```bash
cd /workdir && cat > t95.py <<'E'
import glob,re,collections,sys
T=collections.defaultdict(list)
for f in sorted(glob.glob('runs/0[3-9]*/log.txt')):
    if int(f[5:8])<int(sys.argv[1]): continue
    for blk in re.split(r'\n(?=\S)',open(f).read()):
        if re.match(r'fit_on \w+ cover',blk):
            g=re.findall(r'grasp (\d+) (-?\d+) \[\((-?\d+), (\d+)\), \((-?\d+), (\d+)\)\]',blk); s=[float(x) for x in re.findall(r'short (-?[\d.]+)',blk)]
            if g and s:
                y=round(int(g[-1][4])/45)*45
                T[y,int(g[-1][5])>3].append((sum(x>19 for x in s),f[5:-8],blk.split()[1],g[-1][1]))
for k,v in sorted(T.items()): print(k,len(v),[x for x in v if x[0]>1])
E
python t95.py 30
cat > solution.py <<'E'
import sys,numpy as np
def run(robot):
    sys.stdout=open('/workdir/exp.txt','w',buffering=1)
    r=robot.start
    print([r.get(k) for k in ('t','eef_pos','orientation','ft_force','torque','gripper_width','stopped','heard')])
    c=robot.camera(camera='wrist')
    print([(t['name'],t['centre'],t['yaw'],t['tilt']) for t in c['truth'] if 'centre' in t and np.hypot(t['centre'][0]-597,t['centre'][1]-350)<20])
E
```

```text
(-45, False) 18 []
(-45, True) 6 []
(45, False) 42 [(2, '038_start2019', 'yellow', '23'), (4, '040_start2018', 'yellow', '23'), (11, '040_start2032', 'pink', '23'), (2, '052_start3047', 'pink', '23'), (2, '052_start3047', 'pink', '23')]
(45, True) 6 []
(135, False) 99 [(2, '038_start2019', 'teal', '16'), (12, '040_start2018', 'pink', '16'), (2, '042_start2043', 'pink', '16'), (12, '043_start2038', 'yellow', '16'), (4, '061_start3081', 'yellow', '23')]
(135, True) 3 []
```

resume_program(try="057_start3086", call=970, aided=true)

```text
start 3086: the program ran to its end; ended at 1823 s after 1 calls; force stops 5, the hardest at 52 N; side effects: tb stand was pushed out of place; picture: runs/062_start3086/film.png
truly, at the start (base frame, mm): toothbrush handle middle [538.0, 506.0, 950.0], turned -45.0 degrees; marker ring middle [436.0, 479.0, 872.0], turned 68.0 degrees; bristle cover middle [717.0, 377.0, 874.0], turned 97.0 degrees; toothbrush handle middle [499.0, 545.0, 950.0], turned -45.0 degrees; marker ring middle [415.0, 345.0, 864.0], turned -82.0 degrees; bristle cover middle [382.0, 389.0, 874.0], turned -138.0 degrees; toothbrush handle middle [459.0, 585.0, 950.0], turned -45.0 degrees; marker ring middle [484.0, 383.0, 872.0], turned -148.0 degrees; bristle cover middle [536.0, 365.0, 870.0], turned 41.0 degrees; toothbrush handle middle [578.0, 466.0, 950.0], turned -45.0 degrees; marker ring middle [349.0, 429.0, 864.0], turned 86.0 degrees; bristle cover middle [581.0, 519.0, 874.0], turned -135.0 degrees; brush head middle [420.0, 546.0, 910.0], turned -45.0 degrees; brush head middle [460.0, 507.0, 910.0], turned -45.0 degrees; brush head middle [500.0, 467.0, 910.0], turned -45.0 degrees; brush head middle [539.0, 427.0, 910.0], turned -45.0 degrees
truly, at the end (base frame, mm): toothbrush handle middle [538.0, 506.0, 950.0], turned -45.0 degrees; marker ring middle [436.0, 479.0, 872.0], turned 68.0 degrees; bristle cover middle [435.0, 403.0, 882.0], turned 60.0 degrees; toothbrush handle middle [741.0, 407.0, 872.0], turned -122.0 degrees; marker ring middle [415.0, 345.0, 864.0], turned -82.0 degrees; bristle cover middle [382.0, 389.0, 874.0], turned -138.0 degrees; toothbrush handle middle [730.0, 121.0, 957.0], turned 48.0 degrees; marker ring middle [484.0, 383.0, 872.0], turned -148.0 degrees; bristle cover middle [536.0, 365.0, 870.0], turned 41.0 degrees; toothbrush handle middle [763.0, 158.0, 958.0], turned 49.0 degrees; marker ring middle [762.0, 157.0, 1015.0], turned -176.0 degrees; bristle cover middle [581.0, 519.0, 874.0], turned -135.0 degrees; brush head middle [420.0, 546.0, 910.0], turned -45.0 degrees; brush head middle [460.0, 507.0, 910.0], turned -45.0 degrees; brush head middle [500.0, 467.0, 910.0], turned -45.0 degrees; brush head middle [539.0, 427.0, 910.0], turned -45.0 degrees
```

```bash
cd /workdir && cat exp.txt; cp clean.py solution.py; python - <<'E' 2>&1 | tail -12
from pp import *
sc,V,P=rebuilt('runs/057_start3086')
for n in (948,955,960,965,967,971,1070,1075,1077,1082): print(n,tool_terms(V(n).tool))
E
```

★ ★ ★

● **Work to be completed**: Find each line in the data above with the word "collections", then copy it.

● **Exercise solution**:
import glob,re,collections,sys
T=collections.defaultdict(list)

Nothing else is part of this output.